Monica GFRORER, Appellant,
v.
UNEMPLOYMENT APPEALS COMMISSION, Appellee.

No. 5D03-282.

District Court of Appeal of Florida, Fifth District.

February 13, 2004.

Monica Gfrorer, Orlando, pro se.

John D. Maher, Deputy General Counsel of Unemployment Appeals Commission, Tallahassee, for Appellee.

MONACO, J.

Monica Gfrorer appeals from an order rendered by the Unemployment Appeals Commission affirming the denial of unemployment benefits. While there are a number of issues raised by Ms. Gfrorer[1], the primary assertion concerns whether she left her employment voluntarily and without good cause attributable to the employer. After careful review of the record, we affirm.

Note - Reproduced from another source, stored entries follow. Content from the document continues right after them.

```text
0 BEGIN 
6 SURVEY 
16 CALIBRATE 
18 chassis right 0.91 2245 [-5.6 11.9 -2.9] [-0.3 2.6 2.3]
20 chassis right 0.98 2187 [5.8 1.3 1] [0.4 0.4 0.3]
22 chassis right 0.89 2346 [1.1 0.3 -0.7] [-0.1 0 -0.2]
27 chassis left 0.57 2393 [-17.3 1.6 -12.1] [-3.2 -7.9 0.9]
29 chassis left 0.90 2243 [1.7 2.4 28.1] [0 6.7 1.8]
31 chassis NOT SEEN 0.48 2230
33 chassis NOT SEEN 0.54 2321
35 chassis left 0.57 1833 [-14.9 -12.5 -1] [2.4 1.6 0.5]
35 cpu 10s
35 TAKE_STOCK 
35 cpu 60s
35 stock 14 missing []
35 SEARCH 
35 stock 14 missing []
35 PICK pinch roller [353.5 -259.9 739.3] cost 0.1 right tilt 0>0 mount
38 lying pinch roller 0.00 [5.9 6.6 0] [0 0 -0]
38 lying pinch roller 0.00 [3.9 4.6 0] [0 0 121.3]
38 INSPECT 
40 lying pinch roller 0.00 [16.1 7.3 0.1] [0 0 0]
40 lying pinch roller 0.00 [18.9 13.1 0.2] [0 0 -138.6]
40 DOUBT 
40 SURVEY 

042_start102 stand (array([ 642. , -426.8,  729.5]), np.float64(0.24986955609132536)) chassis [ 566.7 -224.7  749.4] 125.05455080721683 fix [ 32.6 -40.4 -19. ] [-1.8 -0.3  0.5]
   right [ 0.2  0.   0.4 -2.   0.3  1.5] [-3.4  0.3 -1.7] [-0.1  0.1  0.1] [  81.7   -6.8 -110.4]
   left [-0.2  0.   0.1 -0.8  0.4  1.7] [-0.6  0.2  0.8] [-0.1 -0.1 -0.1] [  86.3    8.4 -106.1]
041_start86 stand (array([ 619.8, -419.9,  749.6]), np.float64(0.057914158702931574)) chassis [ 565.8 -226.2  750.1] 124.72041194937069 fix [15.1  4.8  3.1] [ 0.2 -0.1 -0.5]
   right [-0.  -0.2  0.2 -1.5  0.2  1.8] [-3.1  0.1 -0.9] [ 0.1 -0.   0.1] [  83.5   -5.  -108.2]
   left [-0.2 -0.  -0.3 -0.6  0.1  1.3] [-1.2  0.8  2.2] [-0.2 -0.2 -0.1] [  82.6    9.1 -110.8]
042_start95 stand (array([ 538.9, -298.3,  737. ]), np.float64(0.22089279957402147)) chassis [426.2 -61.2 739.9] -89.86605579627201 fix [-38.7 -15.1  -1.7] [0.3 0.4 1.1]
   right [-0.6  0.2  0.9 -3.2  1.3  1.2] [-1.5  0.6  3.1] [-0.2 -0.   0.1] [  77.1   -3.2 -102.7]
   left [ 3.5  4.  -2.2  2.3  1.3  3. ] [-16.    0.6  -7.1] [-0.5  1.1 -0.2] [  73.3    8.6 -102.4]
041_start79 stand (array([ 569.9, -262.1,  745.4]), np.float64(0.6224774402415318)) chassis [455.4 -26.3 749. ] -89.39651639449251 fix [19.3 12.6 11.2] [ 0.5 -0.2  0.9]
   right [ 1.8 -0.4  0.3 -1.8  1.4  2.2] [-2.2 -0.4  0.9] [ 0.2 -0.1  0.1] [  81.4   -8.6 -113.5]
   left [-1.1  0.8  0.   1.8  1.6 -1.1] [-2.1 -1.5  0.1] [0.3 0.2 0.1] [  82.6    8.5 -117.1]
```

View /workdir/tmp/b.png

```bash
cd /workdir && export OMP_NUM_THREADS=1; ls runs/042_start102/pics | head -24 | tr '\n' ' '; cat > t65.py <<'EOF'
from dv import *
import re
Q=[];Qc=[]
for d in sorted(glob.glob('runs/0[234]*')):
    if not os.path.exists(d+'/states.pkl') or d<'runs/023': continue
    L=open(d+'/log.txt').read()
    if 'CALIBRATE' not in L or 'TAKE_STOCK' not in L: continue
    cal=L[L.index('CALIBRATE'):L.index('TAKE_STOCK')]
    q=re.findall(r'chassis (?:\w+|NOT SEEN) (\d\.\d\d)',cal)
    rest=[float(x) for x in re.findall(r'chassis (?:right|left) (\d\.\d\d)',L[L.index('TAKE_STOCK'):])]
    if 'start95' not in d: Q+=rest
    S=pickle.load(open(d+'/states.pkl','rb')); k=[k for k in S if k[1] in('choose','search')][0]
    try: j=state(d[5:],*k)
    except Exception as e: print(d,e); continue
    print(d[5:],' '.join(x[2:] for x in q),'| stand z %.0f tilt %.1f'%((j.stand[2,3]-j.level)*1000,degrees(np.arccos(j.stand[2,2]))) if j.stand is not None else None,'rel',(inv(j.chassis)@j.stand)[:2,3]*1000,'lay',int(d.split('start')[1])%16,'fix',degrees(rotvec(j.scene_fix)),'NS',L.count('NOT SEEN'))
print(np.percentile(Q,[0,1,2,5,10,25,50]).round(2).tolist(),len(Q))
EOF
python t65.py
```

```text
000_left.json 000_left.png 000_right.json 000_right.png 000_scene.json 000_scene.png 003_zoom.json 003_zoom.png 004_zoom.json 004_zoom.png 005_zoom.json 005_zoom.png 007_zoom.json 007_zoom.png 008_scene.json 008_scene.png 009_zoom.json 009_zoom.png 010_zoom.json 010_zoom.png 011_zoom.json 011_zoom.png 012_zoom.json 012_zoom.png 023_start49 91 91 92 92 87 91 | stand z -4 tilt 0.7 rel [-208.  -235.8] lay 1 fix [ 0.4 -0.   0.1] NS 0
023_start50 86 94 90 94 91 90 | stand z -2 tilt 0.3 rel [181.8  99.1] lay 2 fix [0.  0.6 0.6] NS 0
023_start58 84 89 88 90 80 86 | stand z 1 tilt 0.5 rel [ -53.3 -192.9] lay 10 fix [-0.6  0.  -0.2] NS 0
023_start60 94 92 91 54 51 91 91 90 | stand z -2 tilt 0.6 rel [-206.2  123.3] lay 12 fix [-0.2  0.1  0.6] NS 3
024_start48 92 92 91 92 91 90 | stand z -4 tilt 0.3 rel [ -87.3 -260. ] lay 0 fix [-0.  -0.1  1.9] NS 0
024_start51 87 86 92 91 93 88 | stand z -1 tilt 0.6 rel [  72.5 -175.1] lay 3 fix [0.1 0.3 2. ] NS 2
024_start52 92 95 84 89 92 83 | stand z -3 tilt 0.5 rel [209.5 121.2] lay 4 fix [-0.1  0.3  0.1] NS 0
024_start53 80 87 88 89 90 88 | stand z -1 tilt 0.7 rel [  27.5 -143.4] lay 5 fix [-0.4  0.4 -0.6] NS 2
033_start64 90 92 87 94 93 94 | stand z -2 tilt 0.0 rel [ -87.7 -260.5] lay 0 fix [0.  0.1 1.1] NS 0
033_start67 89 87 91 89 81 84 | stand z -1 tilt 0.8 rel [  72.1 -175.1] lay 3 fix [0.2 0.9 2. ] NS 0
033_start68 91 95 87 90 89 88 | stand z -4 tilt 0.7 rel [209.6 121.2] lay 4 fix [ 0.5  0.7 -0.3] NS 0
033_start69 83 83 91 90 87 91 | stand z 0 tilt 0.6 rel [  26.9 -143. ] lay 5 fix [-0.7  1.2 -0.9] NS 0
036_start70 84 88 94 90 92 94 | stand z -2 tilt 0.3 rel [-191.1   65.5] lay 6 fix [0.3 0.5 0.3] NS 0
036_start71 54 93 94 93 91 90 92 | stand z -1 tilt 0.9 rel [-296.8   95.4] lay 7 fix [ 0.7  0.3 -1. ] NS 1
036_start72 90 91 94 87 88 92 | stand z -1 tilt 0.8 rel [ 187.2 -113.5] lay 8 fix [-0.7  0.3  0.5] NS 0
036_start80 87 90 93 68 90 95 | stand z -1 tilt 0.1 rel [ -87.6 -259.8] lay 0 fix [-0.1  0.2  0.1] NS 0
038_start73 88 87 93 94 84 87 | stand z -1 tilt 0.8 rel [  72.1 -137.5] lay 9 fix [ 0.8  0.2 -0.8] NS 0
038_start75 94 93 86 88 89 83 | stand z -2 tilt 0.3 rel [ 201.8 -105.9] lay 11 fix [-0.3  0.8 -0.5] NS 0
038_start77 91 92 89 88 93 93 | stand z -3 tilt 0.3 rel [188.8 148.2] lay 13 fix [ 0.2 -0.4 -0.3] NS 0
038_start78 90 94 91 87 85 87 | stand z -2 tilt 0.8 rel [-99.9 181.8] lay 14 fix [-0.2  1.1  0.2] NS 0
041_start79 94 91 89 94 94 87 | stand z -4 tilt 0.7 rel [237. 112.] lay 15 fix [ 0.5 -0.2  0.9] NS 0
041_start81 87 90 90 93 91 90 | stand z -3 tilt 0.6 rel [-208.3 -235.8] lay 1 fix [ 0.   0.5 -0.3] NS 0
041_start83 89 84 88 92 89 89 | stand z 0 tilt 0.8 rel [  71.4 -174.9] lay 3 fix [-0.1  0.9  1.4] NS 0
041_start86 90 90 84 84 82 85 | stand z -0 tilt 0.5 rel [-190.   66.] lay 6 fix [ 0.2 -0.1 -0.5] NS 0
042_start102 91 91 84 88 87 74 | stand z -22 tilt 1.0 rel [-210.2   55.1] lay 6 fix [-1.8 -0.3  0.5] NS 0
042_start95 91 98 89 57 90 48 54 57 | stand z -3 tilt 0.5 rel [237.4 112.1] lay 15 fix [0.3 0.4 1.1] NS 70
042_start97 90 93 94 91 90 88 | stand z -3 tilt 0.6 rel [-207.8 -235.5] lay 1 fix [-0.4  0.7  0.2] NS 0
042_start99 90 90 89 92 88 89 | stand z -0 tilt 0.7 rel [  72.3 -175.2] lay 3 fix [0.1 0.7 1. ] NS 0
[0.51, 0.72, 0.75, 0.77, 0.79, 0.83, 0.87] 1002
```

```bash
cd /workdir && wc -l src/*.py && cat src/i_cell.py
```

The standard of review of an administrative agency's adjudicative findings is whether those findings are supported by competent, substantial record evidence. If they are, the findings should generally not be disturbed on appeal. See Walukiewicz v. Unemployment Appeals Comm'n, 861 So. 2d 1288 (Fla. 5th DCA 2004); Brown v. Unemployment Appeals Comm'n, 633 So. 2d 36 (Fla. 5th DCA), review denied, *1291 642 So. 2d 1362 (Fla.1994), cert. denied, 513 U.S. 1082, 115 S. Ct. 733, 130 L. Ed. 2d 636 (1995). Whether a claimant leaves employment voluntarily and without good cause attributable to the employer is a question of fact, and a finding should not be reversed if it is based on competent, substantial evidence. See Rozell v. Unemployment Appeals Comm'n, 752 So. 2d 99 (Fla. 2d DCA 2000); Tourte v. Oriole of Naples, Inc., 696 So. 2d 1283, 1285 (Fla. 2d DCA 1997).

Here, the Commission decided adversely to Ms. Gfrorer, and there is substantial competent evidence supporting this determination. Accordingly, we affirm.

AFFIRMED.

SAWAYA, C.J., and GRIFFIN, J., concur.

NOTES

[1] We have considered the other issues raised by this appeal, but find that they are without merit.